In their 2013 guideline on the management of blood cholesterol, the ACC and AHA moved strongly away from treating to LDL-C targets and toward reducing risk by a relative amount using the new risk calculator. However, in an updated guideline for managing blood cholesterol released in November 2018, the ACC/AHA seemed to backtrack, advising some targets for those at very high risk but a relative reduction in LDL-C for lower-risk groups.
"There was a tremendous amount of disagreement among various people related to whether or not we should treat to target," Rosenzweig recalled, adding that the latest ACC/AHA stance is more "nuanced."
|Endocrine Society practice guideline: Cholesterol targets|
|Patient profile||LDL-C target or % reduction||Advice for statin treatment|
|Adults with LDL-C ≥ 190 mg/dL||≥ 50% reduction of LDL-C||High intensity|
|Age 40-75, no diabetes, LDL-C 70-189 mg/dL, 10-year ASCVD risk ≥ 7.5%||< 100 mg/dL or ≥ 50% reduction of LDL-C||Moderate or high intensity|
|Age 40-75, no diabetes, LDL-C 70-189 mg/dL, 10-year ASCVD risk 5% to < 7.5%||< 130 mg/dL or 30%-50% reduction of LDL-C||Consider moderate intensity|
|Age > 75, no diabetes, LDL-C 70-189 mg/dL, 10-year ASCVD risk ≥ 7.5%||< 130 mg/dL or 30%-50% reduction of LDL-C||Consider low intensity, after discussion with patient|
Addressing genetic risk
The latest guideline also includes a discussion about the use of genetic risk scores for type 2 diabetes.

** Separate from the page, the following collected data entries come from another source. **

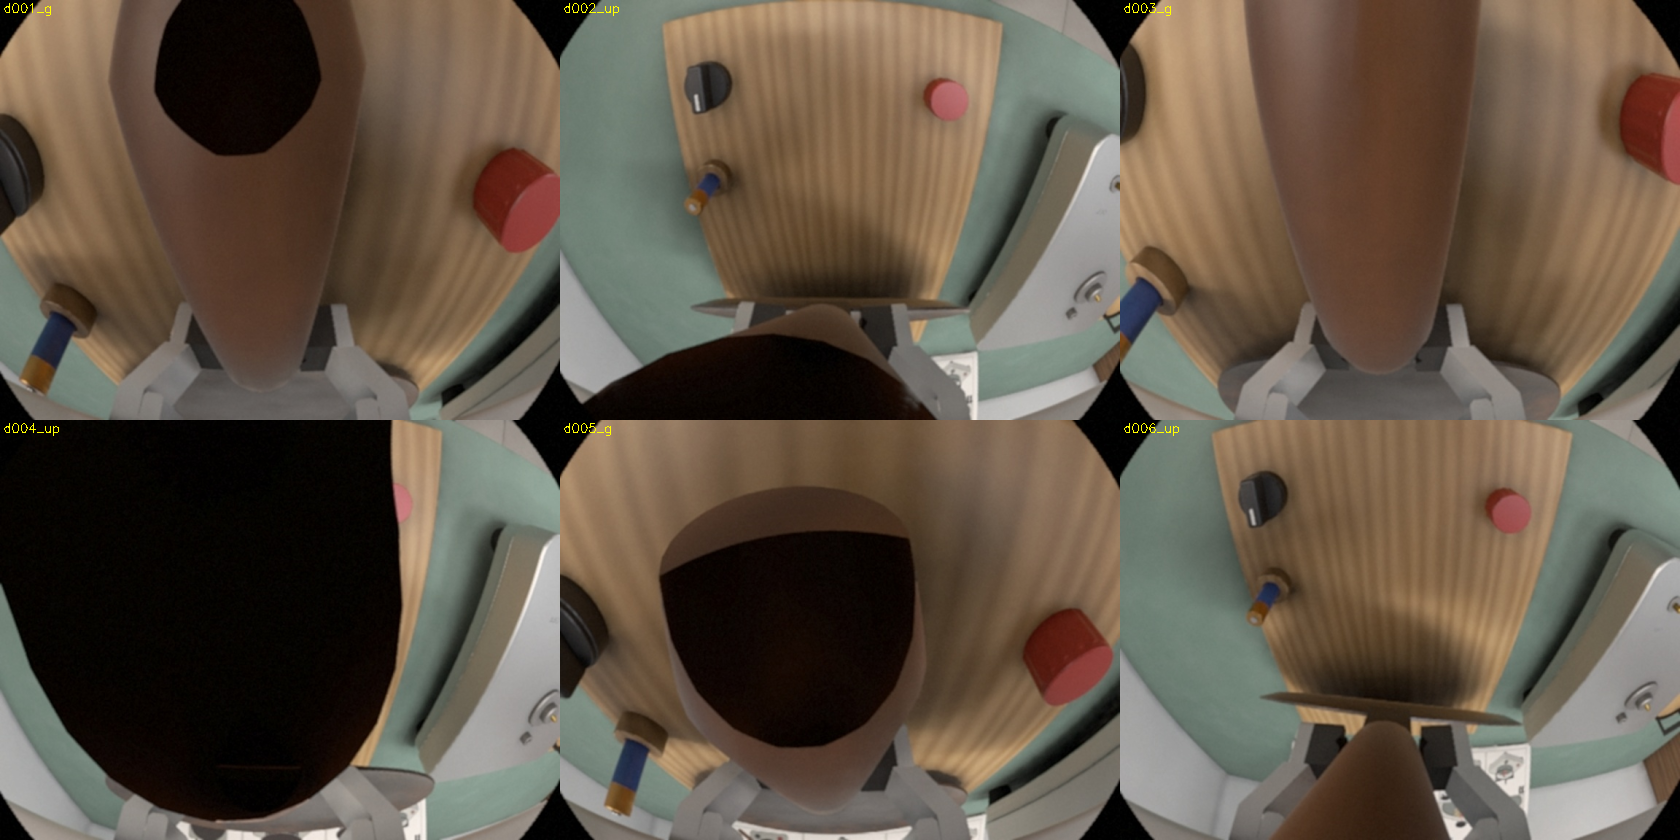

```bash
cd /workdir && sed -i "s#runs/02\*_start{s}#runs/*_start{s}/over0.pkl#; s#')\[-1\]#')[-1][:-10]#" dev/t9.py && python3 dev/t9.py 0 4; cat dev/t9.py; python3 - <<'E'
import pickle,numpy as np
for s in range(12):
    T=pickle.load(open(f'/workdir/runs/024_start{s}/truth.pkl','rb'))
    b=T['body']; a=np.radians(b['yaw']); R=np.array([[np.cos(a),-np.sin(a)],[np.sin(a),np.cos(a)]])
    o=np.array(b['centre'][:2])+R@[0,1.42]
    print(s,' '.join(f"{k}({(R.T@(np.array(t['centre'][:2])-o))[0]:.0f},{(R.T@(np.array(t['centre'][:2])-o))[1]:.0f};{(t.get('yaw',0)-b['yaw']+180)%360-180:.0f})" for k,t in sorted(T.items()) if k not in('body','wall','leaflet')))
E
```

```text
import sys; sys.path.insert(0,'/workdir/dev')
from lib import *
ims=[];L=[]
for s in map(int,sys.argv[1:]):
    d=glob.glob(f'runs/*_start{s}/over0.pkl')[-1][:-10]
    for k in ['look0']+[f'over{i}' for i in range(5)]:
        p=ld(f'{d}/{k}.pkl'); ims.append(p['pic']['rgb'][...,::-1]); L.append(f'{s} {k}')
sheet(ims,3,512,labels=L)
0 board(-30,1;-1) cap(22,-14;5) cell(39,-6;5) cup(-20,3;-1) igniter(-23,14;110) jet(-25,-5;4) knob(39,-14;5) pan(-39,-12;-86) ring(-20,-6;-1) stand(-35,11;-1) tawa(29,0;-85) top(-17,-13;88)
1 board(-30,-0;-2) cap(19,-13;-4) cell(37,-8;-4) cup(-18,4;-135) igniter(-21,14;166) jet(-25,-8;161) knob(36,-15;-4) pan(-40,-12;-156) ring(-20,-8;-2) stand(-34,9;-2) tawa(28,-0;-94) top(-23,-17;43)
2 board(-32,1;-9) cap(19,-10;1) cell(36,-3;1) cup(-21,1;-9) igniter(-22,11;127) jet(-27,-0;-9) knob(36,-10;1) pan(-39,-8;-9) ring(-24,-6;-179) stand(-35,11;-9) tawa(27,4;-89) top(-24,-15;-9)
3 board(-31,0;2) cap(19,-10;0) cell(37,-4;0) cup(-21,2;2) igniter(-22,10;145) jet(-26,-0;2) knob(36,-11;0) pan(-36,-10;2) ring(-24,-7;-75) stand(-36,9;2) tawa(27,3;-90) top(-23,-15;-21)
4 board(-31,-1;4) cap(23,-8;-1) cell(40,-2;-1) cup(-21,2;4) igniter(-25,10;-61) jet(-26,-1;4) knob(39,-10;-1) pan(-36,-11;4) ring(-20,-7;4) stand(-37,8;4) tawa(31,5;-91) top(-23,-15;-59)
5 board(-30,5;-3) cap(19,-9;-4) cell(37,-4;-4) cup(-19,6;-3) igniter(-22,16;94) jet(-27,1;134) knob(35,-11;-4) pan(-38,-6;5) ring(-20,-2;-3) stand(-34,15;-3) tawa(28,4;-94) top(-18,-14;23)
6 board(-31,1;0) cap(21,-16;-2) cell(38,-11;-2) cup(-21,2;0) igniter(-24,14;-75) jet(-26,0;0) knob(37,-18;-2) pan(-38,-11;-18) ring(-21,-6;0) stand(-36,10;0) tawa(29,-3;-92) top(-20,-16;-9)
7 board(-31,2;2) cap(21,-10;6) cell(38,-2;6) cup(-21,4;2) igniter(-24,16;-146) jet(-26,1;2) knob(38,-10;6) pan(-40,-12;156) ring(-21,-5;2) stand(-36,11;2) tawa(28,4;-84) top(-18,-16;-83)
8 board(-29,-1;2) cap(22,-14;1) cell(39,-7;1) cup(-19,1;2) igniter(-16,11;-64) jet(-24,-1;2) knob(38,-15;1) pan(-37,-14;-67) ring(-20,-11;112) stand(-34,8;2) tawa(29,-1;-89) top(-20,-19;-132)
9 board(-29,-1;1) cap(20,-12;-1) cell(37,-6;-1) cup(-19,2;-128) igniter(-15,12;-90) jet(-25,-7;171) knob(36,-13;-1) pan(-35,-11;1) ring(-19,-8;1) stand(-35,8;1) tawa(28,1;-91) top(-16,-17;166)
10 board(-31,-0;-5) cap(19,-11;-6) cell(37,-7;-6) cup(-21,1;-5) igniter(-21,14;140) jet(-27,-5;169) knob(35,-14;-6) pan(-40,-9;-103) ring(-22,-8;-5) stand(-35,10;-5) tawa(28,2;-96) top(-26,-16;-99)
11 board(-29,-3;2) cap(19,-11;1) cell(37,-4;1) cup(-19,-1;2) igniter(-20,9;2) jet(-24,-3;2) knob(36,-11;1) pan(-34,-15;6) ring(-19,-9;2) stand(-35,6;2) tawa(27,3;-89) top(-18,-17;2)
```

Genetic information can predict ASCVD and T2DM, the authors noted.
"However, correct implementation of polygenic risk scores for ASCVD/T2DM prediction is rarely seen in clinical practice, likely because there is a lack of data showing that this knowledge will truly change clinical decisions, individual behaviors, and ASCVD/T2DM outcomes," they wrote.
A healthy lifestyle is helpful regardless of genotype, the authors noted.
"Genomics integration may become more promising in primary prevention of ASCVD and T2DM if genetic determinants are identified of the degree of response to lifestyle interventions (such as degree of weight loss or changes in glycemia/lipids) or to specific aspects of behavioral changes (better response to physical activity, specific response to dietary components) to tailor our future interventions," the group concluded.